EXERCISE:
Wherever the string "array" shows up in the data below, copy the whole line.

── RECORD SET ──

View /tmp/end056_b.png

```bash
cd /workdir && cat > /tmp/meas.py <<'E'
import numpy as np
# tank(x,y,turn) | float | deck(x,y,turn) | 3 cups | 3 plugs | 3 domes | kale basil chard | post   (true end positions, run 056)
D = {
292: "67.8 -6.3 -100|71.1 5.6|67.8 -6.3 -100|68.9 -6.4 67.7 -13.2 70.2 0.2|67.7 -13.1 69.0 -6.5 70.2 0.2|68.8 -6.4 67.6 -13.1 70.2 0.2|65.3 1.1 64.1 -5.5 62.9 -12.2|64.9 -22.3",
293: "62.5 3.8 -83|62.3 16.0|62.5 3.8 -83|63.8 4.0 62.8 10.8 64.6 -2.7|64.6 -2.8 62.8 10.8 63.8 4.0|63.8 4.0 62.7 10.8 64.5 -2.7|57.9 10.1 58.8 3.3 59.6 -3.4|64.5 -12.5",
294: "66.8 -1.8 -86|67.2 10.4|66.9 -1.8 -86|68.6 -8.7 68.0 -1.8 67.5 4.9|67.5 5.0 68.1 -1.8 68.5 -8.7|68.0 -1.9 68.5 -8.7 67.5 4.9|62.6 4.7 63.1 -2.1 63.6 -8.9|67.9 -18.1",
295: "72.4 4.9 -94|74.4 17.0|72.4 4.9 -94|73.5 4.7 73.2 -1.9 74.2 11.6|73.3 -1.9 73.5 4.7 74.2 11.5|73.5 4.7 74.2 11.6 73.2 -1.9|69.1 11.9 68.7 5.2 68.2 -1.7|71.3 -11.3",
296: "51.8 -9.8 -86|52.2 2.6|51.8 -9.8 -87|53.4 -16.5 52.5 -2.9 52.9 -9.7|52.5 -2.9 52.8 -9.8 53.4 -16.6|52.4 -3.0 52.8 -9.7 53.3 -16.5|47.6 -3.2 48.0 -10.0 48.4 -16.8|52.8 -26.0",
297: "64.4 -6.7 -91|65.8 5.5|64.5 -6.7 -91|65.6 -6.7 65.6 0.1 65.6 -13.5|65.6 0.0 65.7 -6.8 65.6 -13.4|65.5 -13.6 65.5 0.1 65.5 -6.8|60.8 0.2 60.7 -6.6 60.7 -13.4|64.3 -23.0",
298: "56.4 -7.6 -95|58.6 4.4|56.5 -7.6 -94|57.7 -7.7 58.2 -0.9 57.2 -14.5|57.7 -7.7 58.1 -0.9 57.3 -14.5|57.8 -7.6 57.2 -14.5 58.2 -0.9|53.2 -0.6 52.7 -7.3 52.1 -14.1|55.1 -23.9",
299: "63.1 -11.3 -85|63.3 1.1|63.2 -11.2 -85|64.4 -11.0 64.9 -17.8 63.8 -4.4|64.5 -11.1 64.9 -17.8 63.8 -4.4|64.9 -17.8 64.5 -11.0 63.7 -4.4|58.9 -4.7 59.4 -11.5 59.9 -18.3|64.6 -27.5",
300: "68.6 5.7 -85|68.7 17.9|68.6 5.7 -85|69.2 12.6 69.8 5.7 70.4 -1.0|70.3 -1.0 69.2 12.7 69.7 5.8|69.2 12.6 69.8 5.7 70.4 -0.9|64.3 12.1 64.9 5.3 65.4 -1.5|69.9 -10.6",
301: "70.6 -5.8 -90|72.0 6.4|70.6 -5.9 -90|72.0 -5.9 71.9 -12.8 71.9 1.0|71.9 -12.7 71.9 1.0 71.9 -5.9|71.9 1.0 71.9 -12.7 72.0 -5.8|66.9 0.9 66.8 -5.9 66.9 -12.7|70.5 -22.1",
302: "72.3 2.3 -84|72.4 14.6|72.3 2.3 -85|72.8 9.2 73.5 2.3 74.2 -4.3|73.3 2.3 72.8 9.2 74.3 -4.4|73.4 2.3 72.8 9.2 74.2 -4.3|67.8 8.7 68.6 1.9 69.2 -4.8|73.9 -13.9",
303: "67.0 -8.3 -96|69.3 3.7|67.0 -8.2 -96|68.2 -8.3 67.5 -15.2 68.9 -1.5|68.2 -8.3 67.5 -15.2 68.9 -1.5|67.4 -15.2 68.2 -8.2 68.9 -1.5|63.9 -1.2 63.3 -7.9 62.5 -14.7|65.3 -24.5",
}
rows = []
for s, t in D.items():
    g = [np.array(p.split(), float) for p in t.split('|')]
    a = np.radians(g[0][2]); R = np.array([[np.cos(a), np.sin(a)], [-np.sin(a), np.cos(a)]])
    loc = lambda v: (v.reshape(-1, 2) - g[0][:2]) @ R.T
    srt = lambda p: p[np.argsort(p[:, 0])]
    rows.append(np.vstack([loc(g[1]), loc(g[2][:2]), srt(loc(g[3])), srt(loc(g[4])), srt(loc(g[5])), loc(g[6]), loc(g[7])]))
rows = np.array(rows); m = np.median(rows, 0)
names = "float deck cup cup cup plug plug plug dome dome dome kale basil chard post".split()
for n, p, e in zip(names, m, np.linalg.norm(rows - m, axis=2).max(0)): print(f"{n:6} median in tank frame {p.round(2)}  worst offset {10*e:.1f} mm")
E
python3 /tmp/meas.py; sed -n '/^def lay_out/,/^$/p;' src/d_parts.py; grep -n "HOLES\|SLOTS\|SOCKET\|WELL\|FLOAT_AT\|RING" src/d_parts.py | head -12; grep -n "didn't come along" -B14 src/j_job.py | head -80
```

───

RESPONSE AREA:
    g = [np.array(p.split(), float) for p in t.split('|')]
    a = np.radians(g[0][2]); R = np.array([[np.cos(a), np.sin(a)], [-np.sin(a), np.cos(a)]])
rows = np.array(rows); m = np.median(rows, 0)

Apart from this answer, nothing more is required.